Aktualisiert: 13. Apr. 2021


Ab 5.2. 2021 Streaming auf vodclub.online: Während andere Filmfestivals einen Teil ihres Programms zum Streaming anbieten, stellt das alljährlich in Nyon am Genfersee stattfindende Dokumentarfilmfestival Visions du Réel gleich das komplette Programm - und dazu noch kostenlos - online. So kann beispielsweise auf der Festivalseite vom 25.4. bis 2.5. auch "Davos" gesichtet werden, in dem Daniel Hoesl und Julia Niemann mit kommentarlosen Momentaufnahmen des Alltags in Davos und dem Weltwirtschaftsforum als Hintergrund und Referenzrahmen ein ebenso kühles wie präzises Bild der Widersprüche der heutigen Welt und der hohlen Versprechungen des WEF zeichnen.


2020 fand das 1971 vom Deutschen Wirtschaftswissenschaftler Klaus Schwab gegründete World Economic Forum (WEF) zum 50. Mal in Davos statt. Erklärtes Ziel der alljährlich im Januar stattfindenden Veranstaltung ist es, den Zustand der Welt zu verbessern. Daniel Hoesl und Ko-Regisseurin Julia Niemann spüren in kommentar- und musiklosen Momentaufnahmen nach, ob und wie sich diese Vision gerade am Ort dieses Treffens auswirkt. Auf jede Wertung verzichtet das Regie-Duo, macht aber im konsequent Unverbundenen der einzelnen Szenen erfahrbar, dass sich der Dialog, für den das WEF stehen will, sich im Alltag nicht findet, sondern dieser vielmehr von Isolation und großen Gegensätzen bestimmt ist.

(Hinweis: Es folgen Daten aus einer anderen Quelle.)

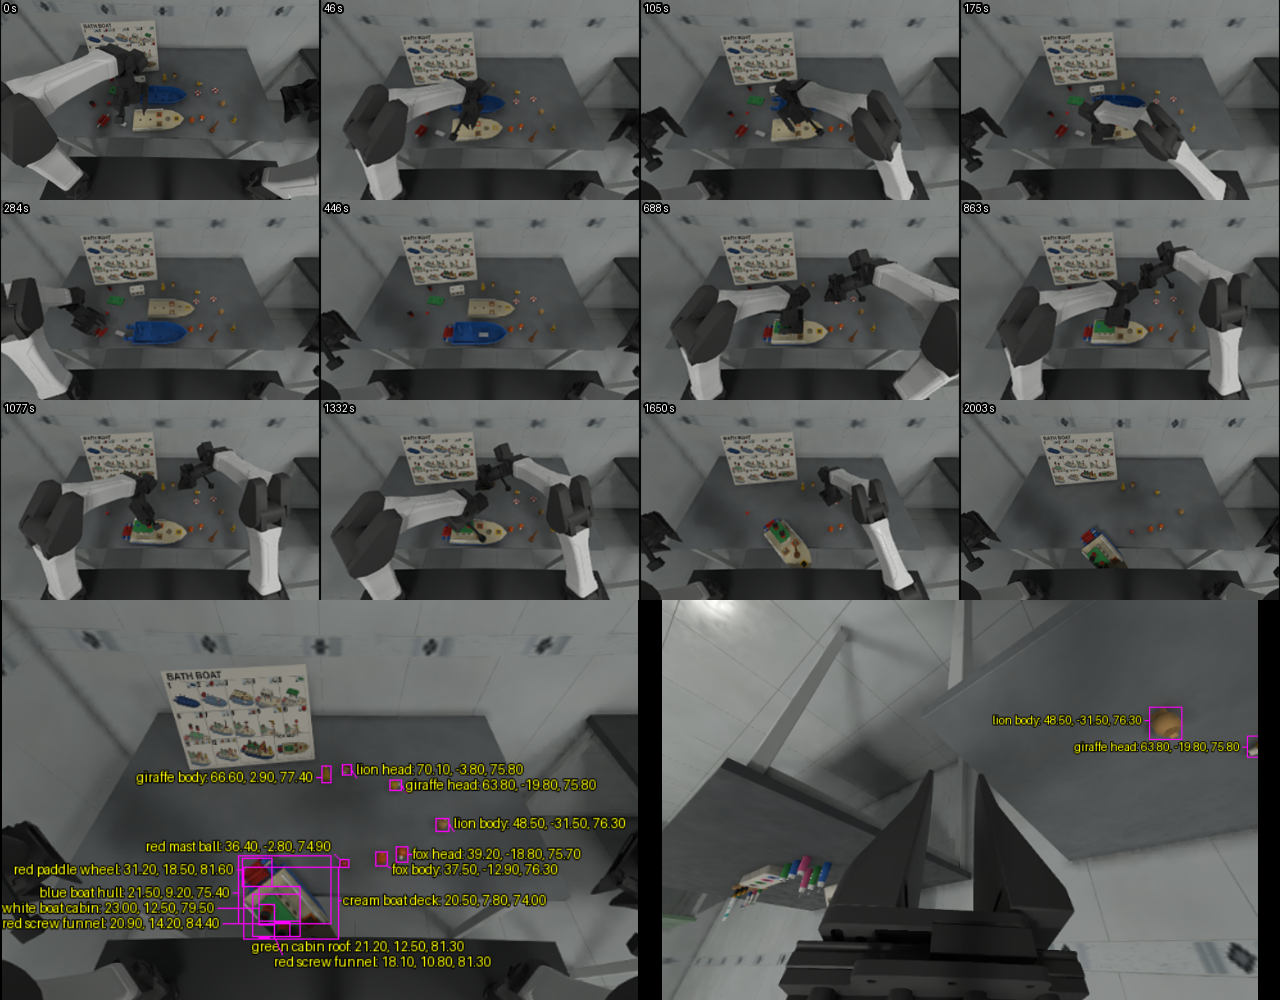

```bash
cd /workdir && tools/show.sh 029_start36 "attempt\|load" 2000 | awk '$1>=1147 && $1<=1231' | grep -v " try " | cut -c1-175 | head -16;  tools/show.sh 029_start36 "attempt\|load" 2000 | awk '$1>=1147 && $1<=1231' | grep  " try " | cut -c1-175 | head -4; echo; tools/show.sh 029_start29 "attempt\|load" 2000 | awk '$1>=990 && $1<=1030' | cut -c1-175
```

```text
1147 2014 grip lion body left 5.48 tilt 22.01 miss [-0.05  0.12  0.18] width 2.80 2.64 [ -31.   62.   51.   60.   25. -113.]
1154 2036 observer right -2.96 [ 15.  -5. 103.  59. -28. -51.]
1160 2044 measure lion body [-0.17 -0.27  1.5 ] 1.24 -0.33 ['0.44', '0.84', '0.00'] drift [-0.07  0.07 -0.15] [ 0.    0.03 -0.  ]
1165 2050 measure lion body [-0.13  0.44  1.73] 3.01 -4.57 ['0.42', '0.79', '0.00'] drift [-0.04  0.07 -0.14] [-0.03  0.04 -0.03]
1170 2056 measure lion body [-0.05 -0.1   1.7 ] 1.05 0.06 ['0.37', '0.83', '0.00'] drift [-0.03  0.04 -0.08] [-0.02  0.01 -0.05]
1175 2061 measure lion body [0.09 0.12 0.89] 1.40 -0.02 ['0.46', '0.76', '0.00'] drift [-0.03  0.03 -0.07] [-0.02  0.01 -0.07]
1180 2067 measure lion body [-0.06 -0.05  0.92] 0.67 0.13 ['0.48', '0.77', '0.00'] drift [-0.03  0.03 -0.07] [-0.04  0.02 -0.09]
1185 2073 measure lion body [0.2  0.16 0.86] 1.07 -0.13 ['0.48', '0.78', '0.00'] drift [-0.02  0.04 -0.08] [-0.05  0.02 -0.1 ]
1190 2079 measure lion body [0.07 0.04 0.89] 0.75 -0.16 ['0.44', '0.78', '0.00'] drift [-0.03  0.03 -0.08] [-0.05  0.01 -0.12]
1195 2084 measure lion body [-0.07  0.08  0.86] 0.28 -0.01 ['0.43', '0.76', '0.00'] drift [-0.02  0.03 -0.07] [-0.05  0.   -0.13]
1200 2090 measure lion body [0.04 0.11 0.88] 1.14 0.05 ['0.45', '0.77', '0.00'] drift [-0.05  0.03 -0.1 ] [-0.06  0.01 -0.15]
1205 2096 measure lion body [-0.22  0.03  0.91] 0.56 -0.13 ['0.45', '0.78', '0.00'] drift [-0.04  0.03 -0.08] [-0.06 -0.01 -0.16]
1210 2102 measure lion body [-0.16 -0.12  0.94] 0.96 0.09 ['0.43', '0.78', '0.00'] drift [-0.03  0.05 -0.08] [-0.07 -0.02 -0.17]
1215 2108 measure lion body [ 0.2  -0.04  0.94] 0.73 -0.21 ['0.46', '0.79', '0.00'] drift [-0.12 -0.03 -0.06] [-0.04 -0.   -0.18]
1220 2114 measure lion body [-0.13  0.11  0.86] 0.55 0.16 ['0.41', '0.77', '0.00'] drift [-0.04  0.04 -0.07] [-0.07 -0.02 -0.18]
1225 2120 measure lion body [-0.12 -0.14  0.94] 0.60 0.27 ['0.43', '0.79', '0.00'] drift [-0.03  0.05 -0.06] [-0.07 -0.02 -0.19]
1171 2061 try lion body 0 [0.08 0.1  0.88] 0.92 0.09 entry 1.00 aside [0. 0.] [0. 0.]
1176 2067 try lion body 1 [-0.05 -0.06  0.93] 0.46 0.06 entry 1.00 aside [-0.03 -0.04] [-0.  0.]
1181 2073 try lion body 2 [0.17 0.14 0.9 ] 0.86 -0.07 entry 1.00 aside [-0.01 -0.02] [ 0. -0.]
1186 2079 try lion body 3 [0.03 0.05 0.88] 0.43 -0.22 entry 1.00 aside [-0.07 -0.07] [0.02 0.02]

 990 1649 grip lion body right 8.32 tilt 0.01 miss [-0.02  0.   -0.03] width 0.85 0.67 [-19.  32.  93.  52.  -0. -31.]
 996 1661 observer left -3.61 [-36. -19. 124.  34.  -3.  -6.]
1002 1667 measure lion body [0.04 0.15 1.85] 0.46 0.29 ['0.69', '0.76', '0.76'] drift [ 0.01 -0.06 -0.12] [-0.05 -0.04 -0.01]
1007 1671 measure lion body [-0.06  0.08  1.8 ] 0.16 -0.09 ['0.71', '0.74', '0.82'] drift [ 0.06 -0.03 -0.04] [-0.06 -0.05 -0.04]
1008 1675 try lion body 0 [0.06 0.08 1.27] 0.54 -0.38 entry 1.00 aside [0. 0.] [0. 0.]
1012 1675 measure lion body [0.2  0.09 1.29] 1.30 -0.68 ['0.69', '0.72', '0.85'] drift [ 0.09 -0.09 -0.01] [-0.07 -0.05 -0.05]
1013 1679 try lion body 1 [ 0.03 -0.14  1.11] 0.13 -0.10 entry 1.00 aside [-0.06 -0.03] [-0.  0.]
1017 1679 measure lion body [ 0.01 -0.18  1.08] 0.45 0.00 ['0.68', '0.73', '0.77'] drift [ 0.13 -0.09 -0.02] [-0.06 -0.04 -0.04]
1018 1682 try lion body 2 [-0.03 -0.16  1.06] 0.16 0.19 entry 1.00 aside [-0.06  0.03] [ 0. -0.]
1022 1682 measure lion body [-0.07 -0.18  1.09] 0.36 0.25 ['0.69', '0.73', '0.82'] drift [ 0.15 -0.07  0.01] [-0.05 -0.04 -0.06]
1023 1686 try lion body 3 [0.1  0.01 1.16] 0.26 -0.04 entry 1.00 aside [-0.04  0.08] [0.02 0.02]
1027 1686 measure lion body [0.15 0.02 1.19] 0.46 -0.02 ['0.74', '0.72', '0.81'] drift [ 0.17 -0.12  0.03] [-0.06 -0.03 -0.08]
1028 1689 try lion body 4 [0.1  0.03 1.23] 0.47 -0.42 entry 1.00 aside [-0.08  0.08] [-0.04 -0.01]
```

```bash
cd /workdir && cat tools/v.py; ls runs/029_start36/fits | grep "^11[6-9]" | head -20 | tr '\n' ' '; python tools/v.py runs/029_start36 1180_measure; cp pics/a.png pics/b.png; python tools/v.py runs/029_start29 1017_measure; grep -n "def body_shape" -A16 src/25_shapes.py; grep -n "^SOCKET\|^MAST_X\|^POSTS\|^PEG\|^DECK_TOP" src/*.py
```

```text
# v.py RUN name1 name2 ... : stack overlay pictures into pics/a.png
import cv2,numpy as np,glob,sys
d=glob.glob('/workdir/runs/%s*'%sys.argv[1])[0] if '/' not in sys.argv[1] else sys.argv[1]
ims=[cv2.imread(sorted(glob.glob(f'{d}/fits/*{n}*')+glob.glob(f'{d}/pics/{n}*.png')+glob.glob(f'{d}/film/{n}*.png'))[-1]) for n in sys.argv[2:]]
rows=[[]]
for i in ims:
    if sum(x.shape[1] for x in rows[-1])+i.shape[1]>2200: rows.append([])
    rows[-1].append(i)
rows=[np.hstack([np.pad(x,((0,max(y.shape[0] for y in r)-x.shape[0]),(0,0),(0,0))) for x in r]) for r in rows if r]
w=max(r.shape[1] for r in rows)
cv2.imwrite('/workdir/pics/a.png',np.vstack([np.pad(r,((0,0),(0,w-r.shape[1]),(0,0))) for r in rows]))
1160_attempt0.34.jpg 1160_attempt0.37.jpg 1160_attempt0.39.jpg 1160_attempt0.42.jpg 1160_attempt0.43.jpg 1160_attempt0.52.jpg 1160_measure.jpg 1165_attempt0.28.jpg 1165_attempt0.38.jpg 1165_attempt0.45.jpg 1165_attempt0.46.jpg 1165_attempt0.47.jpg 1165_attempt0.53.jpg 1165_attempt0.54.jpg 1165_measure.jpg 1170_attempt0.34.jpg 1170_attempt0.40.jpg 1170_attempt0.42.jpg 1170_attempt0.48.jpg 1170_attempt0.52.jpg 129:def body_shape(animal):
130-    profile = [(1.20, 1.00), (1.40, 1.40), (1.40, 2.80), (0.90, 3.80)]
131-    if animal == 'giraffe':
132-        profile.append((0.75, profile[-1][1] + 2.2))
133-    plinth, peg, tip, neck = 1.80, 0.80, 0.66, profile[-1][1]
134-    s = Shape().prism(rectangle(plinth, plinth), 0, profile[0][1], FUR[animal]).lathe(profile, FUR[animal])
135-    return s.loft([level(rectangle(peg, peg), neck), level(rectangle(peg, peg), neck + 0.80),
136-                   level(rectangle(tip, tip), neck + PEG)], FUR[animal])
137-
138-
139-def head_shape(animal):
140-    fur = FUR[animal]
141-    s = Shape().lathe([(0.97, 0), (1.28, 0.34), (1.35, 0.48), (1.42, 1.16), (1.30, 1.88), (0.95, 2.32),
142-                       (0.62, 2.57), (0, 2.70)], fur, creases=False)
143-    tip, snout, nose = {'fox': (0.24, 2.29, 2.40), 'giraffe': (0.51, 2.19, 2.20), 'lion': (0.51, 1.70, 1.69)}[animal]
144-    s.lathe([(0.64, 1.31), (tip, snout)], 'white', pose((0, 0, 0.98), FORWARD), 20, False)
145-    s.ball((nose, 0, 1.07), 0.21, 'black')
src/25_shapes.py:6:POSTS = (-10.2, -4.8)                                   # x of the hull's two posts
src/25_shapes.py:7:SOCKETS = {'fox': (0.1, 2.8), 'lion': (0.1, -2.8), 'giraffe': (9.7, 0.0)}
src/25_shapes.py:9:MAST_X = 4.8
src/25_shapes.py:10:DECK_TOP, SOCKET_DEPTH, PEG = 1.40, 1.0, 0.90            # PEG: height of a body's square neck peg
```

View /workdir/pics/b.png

Kein Zufall ist es hier, dass am Beginn auf dem Hof der Familie Ambühl ein Kalb tot geboren wird, denn die Familie kämpft angesichts niedriger Milchpreise ums wirtschaftliche Überleben. Im Ludwig Kirchner Museum referiert dagegen eine Führerin über die moderne Vision, die der Bürgermeister in den 1920er Jahren von Davos hatte und die Ernst Ludwig Kirchner in seinen Bildern als Gegenpol zum morbiden Image durch Thomas Manns "Der Zauberberg" umsetzen sollte.


Während auf den verschneiten Pisten britische Parlamentarier gegen Schweizer Politiker in einem Skirennen antreten und sich abends beim Dinner über das Schweizer und das britische politische System unterhalten, kümmern sich Betreuer in einem Flüchtlingslager um junge Asylanten. Und einem Manager, der in einem Luxushotel lebt und per Handy seine internationalen Geschäfte abwickelt, steht das migrantische Reinigungspersonal einer Bar gegenüber, das in einem tristen und kalten Betonkeller wohnt.


Traditionelle bäuerliche Lebensweise und moderne Wirtschaft treffen so in den Szenen ebenso ständig aufeinander wie mit High Society und randständigen Gruppen die Parallelität und Gleichzeitigkeit gegensätzlicher Gruppen. Und im Hintergrund überlagert schattenhaft das WEF den Alltag im 11000 Einwohner zählenden Luftkurort, der 2018 für eine Erhöhung des Sicherheitsbudgets auf neun Millionen Franken für das Treffen der Staatsmänner, Bank- und Wirtschaftsexperten stimmte.


Diesem Auflauf der Prominenz, der von Modenschau und thailändischem Abend begleitet wird, stehen aber wieder vorwiegend junge Aktivisten gegenüber, die auf Bannern und mit Sprechgesängen gegen den Kapitalismus protestieren und einen Systemwandel fordern.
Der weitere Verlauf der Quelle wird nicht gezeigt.